| name | cheapest-discriminating-test |
| description | With multiple live hypotheses and a limited test budget, design the cheapest single test whose possible outcomes separate the hypotheses — with a results-to-verdict table committed before running anything. Activate when two or more competing hypotheses are on the table and the next step is choosing what test, experiment, or probe to run. |
| license | MIT |
cheapest-discriminating-test
Trigger (observable): Two or more competing hypotheses are on the table (bug causes, channel explanations, design options) and the next step is choosing what test, experiment, or probe to run.

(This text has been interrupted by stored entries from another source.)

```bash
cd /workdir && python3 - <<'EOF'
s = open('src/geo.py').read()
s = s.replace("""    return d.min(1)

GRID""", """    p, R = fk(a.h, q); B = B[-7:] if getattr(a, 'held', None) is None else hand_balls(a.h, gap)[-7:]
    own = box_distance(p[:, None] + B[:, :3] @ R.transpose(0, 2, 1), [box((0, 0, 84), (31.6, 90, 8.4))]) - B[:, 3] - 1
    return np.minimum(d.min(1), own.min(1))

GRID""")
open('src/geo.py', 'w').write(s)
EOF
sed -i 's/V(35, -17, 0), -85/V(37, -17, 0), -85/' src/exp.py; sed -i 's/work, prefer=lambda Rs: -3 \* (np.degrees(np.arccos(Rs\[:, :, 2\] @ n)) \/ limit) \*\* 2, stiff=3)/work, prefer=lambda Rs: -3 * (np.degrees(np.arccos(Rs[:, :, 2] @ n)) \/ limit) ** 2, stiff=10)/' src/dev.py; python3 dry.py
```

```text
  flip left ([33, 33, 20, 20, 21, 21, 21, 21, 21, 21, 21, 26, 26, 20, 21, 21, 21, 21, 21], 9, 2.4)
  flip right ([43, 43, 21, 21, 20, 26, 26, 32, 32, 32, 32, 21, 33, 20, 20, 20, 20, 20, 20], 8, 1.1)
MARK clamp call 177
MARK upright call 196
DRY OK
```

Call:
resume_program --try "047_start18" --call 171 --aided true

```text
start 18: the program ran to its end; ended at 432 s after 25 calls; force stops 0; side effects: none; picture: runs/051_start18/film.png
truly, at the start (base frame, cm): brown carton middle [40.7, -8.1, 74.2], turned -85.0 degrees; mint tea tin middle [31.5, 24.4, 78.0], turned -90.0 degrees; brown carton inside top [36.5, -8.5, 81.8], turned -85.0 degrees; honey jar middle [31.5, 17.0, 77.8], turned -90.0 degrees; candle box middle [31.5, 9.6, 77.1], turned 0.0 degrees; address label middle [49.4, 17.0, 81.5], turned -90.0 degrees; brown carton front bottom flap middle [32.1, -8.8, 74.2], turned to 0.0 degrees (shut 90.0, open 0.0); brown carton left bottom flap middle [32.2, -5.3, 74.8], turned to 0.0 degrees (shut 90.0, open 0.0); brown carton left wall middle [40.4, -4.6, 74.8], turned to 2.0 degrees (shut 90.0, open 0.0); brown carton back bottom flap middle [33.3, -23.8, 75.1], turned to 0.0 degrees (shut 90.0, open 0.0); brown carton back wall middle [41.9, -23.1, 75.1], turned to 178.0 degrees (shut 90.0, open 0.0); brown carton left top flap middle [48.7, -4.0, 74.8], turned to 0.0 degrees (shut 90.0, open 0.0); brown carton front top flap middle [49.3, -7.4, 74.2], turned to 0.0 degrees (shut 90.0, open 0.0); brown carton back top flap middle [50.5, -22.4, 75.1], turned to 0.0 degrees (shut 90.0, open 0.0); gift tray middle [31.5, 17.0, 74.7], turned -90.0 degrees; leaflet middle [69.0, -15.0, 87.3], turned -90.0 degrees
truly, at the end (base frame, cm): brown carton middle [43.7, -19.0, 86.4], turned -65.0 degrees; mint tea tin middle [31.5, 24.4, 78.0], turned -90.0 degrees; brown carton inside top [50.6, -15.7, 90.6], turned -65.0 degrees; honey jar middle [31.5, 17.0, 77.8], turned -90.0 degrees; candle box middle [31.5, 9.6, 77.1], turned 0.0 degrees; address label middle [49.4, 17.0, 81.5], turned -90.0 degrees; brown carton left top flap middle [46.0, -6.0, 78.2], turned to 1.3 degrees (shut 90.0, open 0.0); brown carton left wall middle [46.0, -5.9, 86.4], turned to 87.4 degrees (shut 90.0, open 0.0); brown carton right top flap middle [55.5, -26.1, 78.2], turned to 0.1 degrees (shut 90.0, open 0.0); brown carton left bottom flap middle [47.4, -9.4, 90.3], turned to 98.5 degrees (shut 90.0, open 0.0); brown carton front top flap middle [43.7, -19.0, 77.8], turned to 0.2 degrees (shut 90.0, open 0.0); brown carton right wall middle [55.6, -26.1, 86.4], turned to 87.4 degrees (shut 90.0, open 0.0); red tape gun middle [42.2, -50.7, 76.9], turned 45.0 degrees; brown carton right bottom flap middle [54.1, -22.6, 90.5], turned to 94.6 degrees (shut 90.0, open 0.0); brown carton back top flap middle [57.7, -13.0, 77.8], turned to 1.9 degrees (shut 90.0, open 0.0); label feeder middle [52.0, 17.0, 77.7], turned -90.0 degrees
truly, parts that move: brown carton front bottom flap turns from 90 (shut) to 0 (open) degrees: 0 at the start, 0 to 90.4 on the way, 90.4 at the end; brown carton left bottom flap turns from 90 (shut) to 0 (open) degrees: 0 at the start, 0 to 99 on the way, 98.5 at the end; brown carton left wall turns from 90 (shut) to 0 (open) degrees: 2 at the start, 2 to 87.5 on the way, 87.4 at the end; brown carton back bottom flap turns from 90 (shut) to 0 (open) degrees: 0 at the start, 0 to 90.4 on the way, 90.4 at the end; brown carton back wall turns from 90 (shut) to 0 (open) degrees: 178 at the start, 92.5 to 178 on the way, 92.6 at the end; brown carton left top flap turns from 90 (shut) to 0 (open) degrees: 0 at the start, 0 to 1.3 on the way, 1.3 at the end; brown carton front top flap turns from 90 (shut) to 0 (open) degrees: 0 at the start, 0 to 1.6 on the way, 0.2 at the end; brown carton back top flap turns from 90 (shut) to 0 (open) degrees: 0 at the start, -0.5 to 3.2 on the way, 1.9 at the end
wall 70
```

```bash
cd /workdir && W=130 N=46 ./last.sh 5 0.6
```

When NOT to activate: Only one hypothesis exists (generate alternatives first); testing is free and instant, so running everything beats designing; the decision doesn't depend on which hypothesis is true.
Procedure
- Write each hypothesis's distinct observable fingerprint: what it predicts that the others do not.
- Search for the manipulation under which the hypotheses predict DIFFERENT outcomes; prefer one manipulation that separates two or more at once (the unifying discriminant).
- Pre-commit a discrimination table before running: every possible result row → which hypotheses it kills, confirms, or leaves untouched — including the 'no clear signal' row.
- Reject any candidate test whose every outcome leaves the hypothesis set unchanged — 'add logging' and 'increase coverage' are gestures, not discriminators.
- Among surviving tests, run the cheapest; score the actual result against the pre-committed table, not against post-hoc interpretation.
Required output
The discrimination table (result row → verdict per hypothesis) written before execution, plus the chosen test with its cost rationale.
Verification
- The results-to-verdict table is committed before the test executes, and it includes the no-signal row.
- At least one outcome of the chosen test kills at least one hypothesis.
Known risk: Analysis paralysis designing the perfect discriminant while a cheap sequential test would have settled it. Mitigation: if any single test is near-free, run it first and design after.
Max intended cost: ≤350 added output tokens for the table; the test itself is chosen for minimal cost.
Evidence status: DESIGNED — specified from documented reasoning-failure modes; not yet executed as a packaged skill.
Lineage: Derived from an evidence-backed unifying-discriminant repair pattern (one manipulation that separates multiple hypotheses at once) and a documented reasoning-failure mode: running tests whose every outcome is compatible with every live hypothesis.